Entre todos los animales culturales que habitan el sur del mundo, el argentino se destaca por una particular tensión identitaria: es una criatura hecha de contrastes. Un sujeto histórico que no cesa de repetirse en forma de paradoja. Una nación que se narra a sí misma con entusiasmo, aunque nunca logre fijar del todo su propio argumento.
El Homo Argentus no es simplemente el resultado de una historia accidentada, sino de una cultura moldeada para sostener esa contradicción como forma de vida. Ama la libertad, pero desconfía del que la ejerce con demasiada autonomía. Celebra la educación pública, pero hace tiempo que abandonó la exigencia como virtud. Se emociona con los símbolos, pero no sabe muy bien qué hacer con los principios. Es, en suma, una forma de humanidad que aprendió a convivir con la ambigüedad como si fuera una marca de identidad.
Pero sus contradicciones no son casuales.
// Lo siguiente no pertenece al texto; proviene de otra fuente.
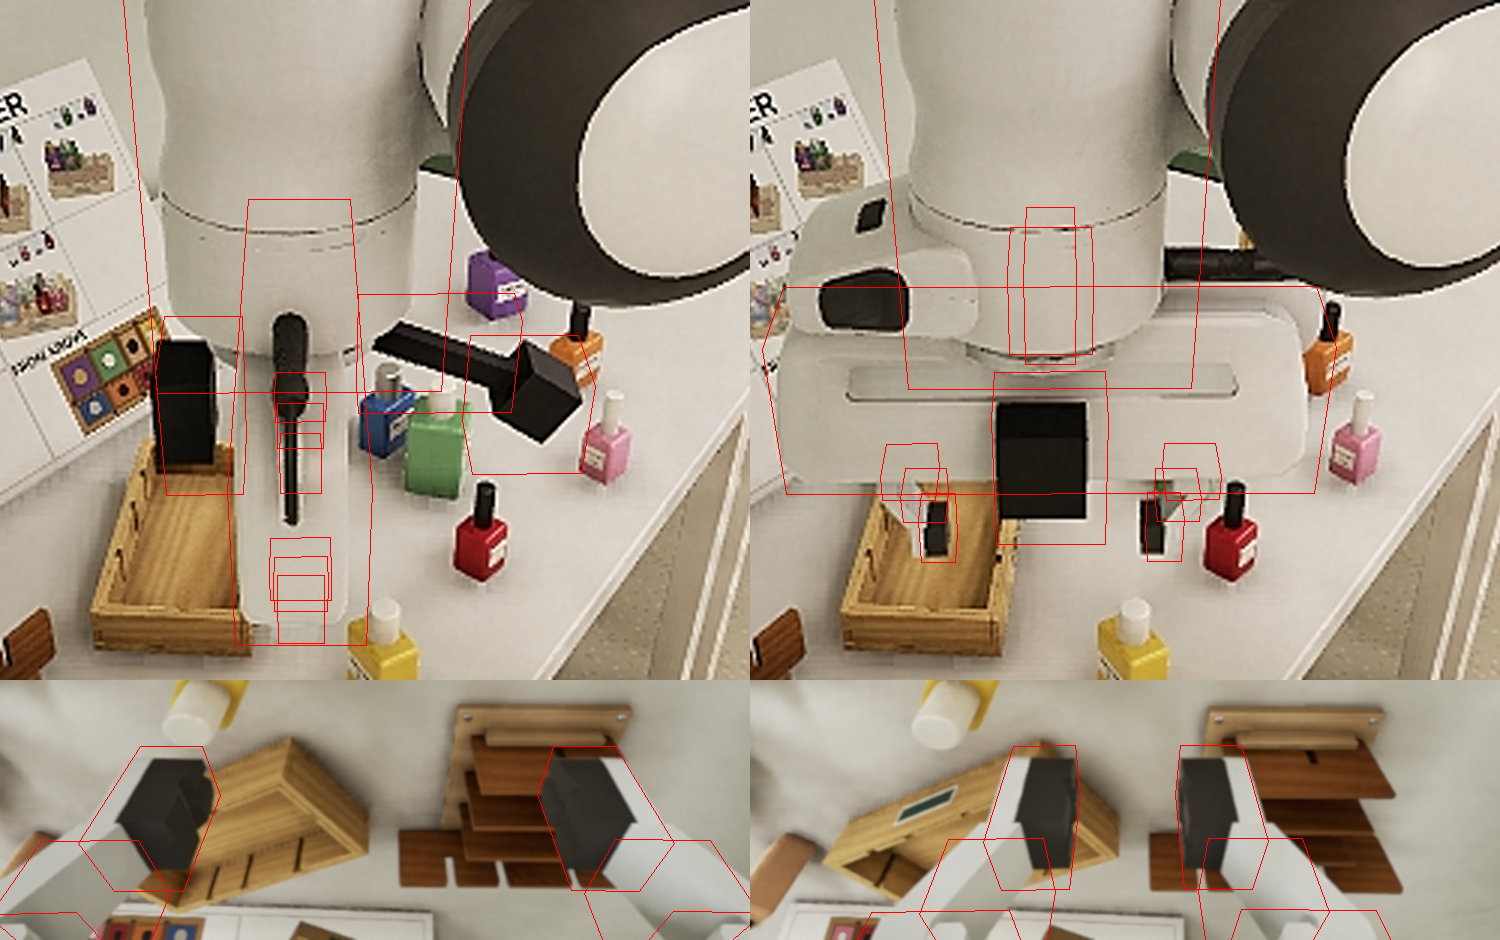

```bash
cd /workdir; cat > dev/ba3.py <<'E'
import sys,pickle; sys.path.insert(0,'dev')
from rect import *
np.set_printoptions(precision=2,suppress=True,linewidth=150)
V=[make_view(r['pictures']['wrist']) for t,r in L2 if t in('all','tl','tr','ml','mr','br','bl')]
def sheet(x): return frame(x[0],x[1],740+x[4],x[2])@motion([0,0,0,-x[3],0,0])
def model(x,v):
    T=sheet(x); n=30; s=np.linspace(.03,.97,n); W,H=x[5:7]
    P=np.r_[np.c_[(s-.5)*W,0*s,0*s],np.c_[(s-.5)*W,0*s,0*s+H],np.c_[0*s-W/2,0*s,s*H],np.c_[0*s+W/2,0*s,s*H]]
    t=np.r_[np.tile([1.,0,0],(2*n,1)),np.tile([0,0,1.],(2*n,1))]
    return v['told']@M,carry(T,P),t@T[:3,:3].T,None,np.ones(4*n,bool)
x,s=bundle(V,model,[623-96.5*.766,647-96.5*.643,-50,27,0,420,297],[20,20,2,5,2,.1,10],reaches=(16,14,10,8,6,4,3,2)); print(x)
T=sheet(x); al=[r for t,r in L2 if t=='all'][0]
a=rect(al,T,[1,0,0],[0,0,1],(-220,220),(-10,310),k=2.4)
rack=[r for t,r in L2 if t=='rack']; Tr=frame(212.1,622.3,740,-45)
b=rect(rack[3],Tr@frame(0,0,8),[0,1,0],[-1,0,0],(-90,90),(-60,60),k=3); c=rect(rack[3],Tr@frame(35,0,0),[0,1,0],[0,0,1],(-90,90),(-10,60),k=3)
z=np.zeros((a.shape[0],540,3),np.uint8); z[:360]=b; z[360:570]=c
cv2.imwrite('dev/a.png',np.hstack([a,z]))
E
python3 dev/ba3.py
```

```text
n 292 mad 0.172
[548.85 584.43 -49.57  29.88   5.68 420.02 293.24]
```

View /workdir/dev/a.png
No son meros accidentes de la historia ni defectos de carácter. Son, en gran parte, el reflejo de una cultura intervenida en su raíz simbólica. Porque la cultura —y aquí conviene ser menos técnico y más humano— es como el cauce de un río: no se ve el agua, pero se nota cuando alguien desvía su curso. En la Argentina, hace tiempo que el cauce se administra desde afuera. Se levantan diques, se colocan compuertas, se filtra el sentido. Y al final, lo que debía fluir se estanca.
Y lo más paradójico es que el estancamiento no se reconoce como tal. El resultado no es el caos, sino algo más insidioso: la ilusión de orden. Una cultura que repite consignas pero ha olvidado su capacidad de elaborar sentido. Se enseña a hablar, pero no a pensar. Se aprende a recordar, pero no a interpretar. Lo que se transmite no es tradición, sino consigna. Y así, generación tras generación, se reproduce una ciudadanía domesticada en nombre de la conciencia crítica.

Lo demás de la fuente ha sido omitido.